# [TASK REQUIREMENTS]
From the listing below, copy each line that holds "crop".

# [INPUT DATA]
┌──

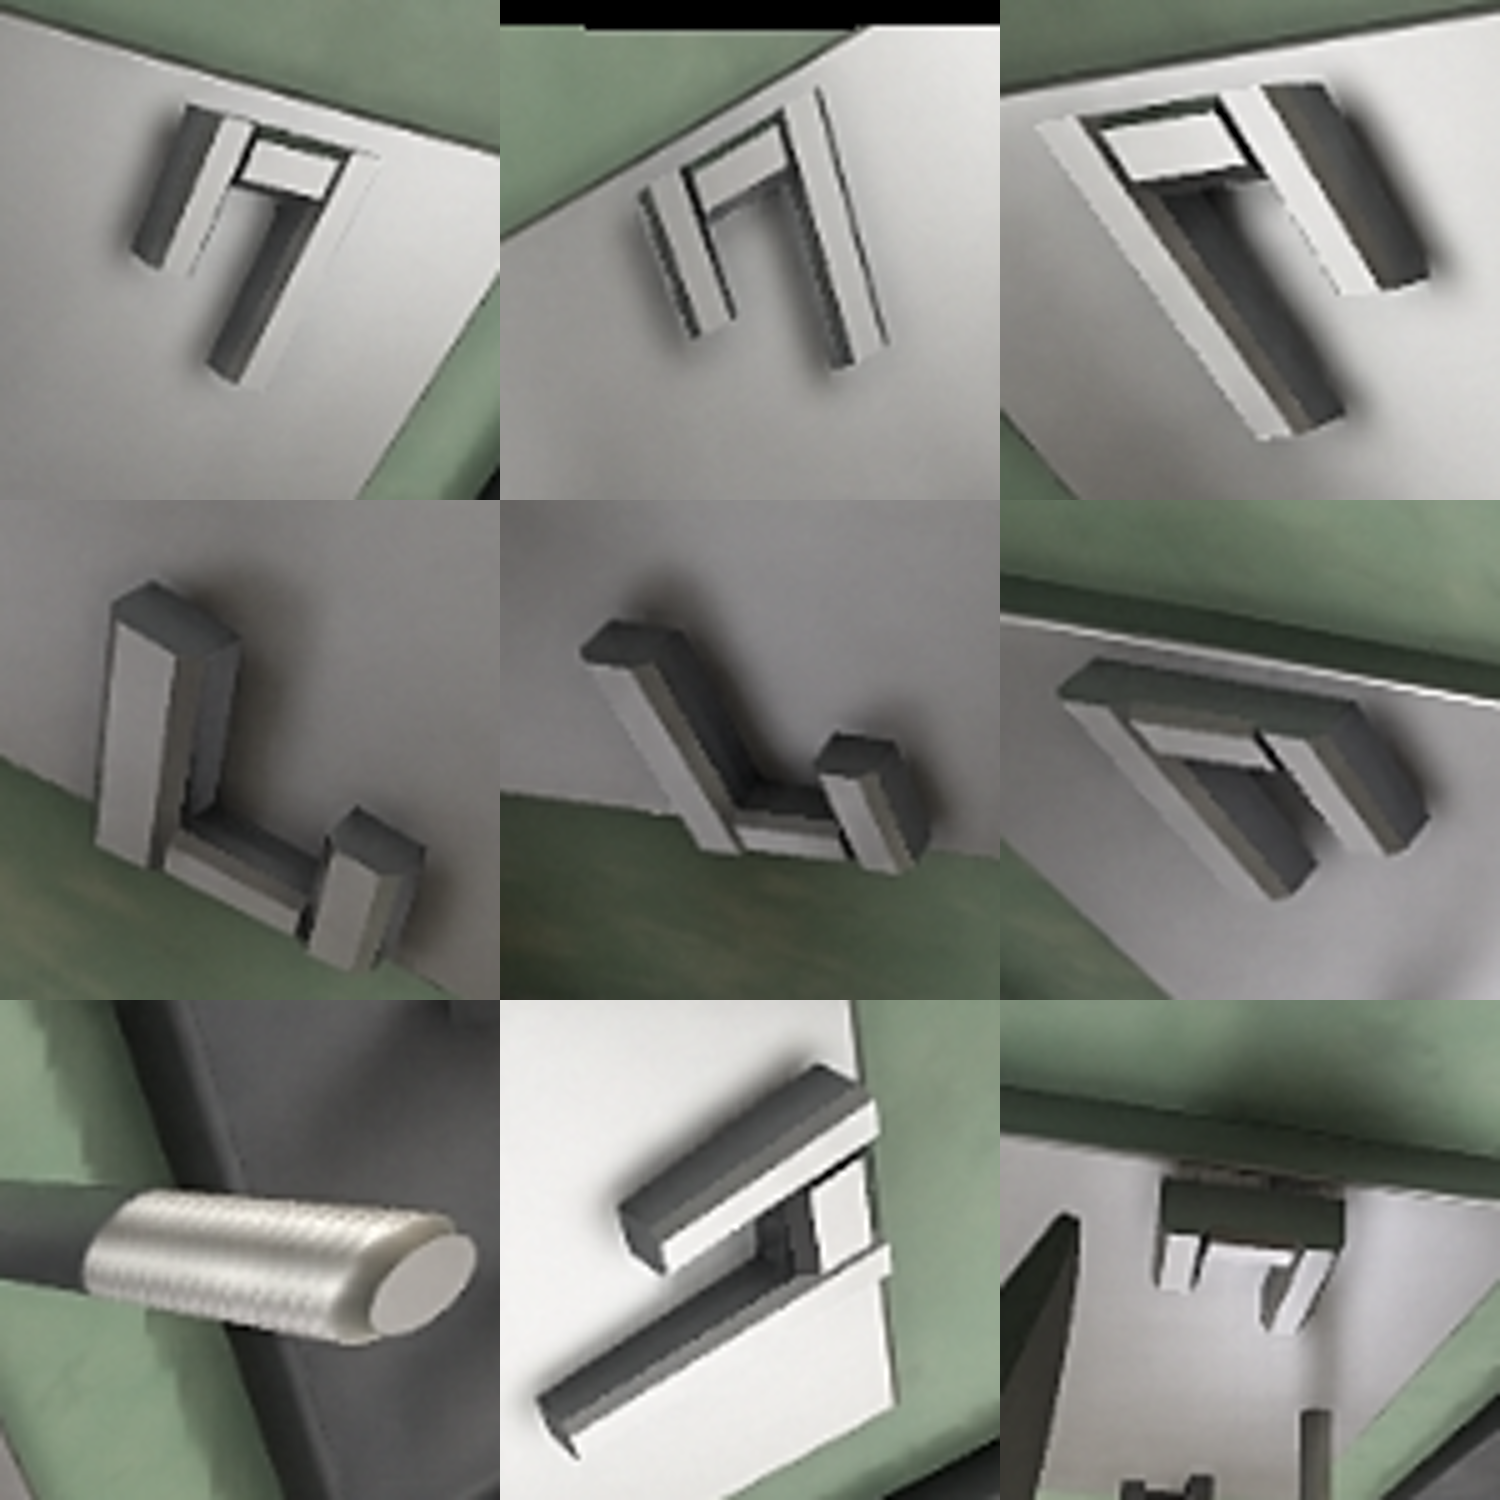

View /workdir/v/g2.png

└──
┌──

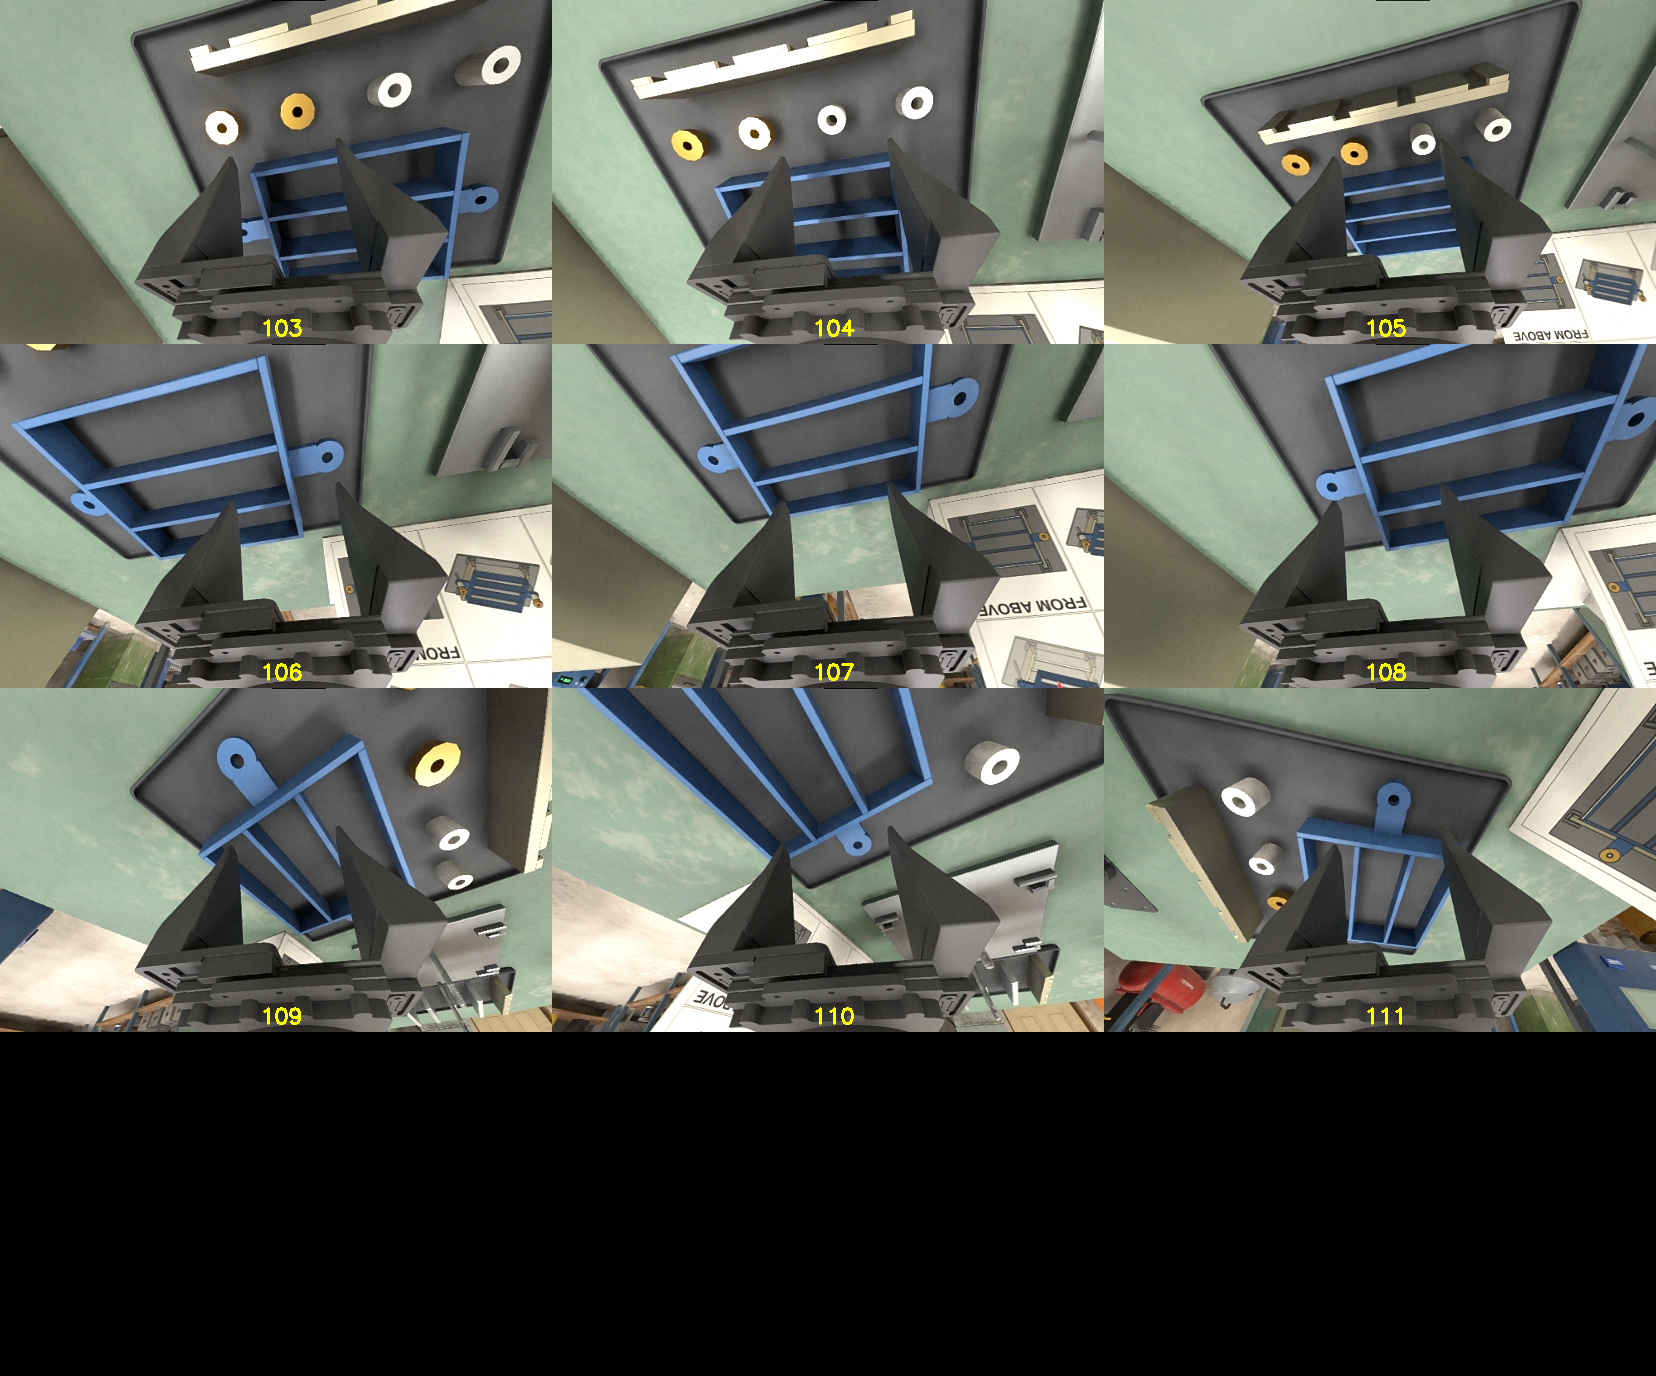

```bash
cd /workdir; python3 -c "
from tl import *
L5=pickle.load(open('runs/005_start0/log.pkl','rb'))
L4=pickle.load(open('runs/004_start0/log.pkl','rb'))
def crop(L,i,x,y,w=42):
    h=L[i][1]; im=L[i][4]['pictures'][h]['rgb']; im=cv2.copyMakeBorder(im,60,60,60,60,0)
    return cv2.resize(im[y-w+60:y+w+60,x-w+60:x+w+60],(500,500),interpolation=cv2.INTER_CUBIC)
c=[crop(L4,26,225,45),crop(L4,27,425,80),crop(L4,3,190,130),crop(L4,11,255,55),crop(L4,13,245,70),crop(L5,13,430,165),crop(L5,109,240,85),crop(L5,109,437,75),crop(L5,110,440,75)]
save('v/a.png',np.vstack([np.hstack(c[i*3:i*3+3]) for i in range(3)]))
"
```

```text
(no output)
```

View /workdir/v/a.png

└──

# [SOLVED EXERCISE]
def crop(L,i,x,y,w=42):
c=[crop(L4,26,225,45),crop(L4,27,425,80),crop(L4,3,190,130),crop(L4,11,255,55),crop(L4,13,245,70),crop(L5,13,430,165),crop(L5,109,240,85),crop(L5,109,437,75),crop(L5,110,440,75)]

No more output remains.